Голос поэта резко повышается. На лице его — прежние, гнев и боль.
— Вы теперь что-нибудь пишете? — спрашиваю я, стараясь переменить тему.
— Почти ничего: слишком ценю Поэзию и свое имя, чтобы позволить новым стихам залеживаться в письменном столе. Только начинающие молокососы могут разрешить себе такую «роскошь». Издателей на настоящие стихи теперь нет. Нет на них и читателя, я теперь пишу стихи не записывая их, и потом навсегда забываю.
— И вам не обидно?
— Обидно должно быть не мне, а русским людям которые своим равнодушием довели поэта до такого трагического положения.
— Однако же, они любят и чтут Пушкина, Лермонтова…
— О, нет, они никого не любят, не ценят и не знают Им сказали, что надо чтить, и они слушаются. Они больше интересуются изменами Натальи Николаевны, дурным характером Лермонтова и нецензурными эпиграммами двух гениев.

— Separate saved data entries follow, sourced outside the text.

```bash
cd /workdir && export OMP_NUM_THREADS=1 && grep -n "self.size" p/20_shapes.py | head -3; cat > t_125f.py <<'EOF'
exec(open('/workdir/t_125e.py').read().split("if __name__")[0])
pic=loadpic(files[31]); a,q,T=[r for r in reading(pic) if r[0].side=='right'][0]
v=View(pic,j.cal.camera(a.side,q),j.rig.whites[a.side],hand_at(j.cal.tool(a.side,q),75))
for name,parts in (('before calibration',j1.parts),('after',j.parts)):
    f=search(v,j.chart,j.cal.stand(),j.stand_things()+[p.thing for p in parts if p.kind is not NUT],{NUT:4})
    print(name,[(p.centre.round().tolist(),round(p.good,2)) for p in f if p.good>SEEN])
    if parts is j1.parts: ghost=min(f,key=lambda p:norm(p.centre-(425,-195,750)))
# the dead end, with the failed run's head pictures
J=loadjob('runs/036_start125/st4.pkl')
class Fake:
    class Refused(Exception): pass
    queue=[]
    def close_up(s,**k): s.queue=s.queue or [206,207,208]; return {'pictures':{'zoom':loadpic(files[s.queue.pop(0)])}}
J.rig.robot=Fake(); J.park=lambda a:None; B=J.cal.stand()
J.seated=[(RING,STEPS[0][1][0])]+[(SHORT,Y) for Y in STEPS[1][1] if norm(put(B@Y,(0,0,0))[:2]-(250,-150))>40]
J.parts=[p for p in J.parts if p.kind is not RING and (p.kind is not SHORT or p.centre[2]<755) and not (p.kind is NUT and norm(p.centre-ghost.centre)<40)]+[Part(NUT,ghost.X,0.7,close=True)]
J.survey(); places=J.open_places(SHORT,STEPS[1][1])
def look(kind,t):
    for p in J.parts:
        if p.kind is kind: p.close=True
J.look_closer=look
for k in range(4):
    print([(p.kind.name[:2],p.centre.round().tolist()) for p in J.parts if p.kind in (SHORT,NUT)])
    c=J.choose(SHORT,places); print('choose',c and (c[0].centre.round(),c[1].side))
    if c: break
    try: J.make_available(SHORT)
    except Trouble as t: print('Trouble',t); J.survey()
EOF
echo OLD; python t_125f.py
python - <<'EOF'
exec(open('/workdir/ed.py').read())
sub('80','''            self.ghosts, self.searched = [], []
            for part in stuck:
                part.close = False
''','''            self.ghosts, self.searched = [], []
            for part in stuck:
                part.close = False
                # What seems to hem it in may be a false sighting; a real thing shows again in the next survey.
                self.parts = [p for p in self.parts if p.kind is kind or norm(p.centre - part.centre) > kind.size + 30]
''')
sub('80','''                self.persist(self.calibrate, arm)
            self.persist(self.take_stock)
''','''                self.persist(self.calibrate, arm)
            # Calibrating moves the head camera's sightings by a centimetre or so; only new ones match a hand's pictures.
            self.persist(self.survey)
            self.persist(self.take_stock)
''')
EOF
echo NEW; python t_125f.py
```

Я как-то писал выдающемуся польскому поэту Казимиру Вежинскому: «Русская общественность одною рукою воскрешает Пушкина, а другою умерщвляет меня, Игоря Северянина». Ибо равнодушие в данном случае равняется умерщвлению.
— Но у вас так много поклонников, вы получаете, вероятно, столько писем и телеграмм…
— Если бы каждый поклонник давал мне всего-навсего по 10 центов в год, — но, понимаете, обязательно каждый, — я чувствовал бы себя совершенно обеспеченным человеком, мог бы вдохновенно писать и, пожалуй, бесплатно раздавать неимущим свои книги. Но таких поклонников или я не знаю, или их вовсе нет. Судя по количеству поздравлений, я не заработал бы больше кроны, — с неподражаемой язвительностью отчеканил поэт.
— Вы довольны статьями и фотографиями, помещенными в газетах в связи с вашим юбилеем?
— В особенности фотографиями. Некоторые из них бесподобны и являются, по-видимому, воистину юбилейными. На некоторых из них я снят с женой, с которой расстался вот уже пять лет. Представляете, как было приятно мне и моей новой подруге, женщине самоотверженной и заслуживающей глубочайшего уважения, лишний раз взглянуть на такую карточку, да еще в газете, да еще в юбилейные дни!
— Еще один вопрос, — сказал я, поднимаясь, — и, извините, несколько, может быть, нескромный. Вы изволили заметить, что больше почти не пишете стихов. На какие же средства вы существуете? Даже на самую скромную жизнь, какую, например, как я имел возможность убедиться, вы ведете, ведь все же нужны деньги.
Итак, на какие же средства?
— На средства Святого Духа, — бесстрастно произнес Игорь Северянин.
<1940>
Заметки о Маяковском
Берлин. 1922 год. Осень. Октябрь на исходе. Сияет солнышко. Свежо. Идем в сторону <…>.
— Или ты не узнаешь меня, Игорь Васильевич? — останавливает меня радостный бас Маяковского. Обнимаемся. Оба очень довольны встрече. С ним Б. Пастернак. Сворачиваем в ближайшую улицу, заходим в ближайший бар. Заказываем что-то легонькое, болтаем.
Маяковский говорит:
— Проехал Нарву. Вспоминаю: где-то близ нее живешь ты. Спрашиваю: «Где тут Тойла?» Говорят: «От ст<анции> Иеве в сторону моря». Дождался Иеве, снял шляпу и сказал вслух, смотря в сторону моря:
«Приветствую тебя, Игорь Васильевич».
В день пятой годовщины Советской власти в каком-то большом зале Берлина — торжество. Полный зал. А. Толстой читает отрывки из «Аэлиты». Читают стихи Маяковский, Кусиков. Читаю и я «Весенний день», «Восторгаюсь тобой, молодежь…» Овации. Мое окруженье негодует.
— Дай мне несколько стихотворений для «Известий», — говорит Маяковский, — получишь гонорар по 1000 марок за строку (времена инфляции). — Я так рад, что и без денег дал бы, но мое окруженье препятствует. Довод: если почему-либо не вернетесь на родину сразу же, зарубежье с голоду уморит.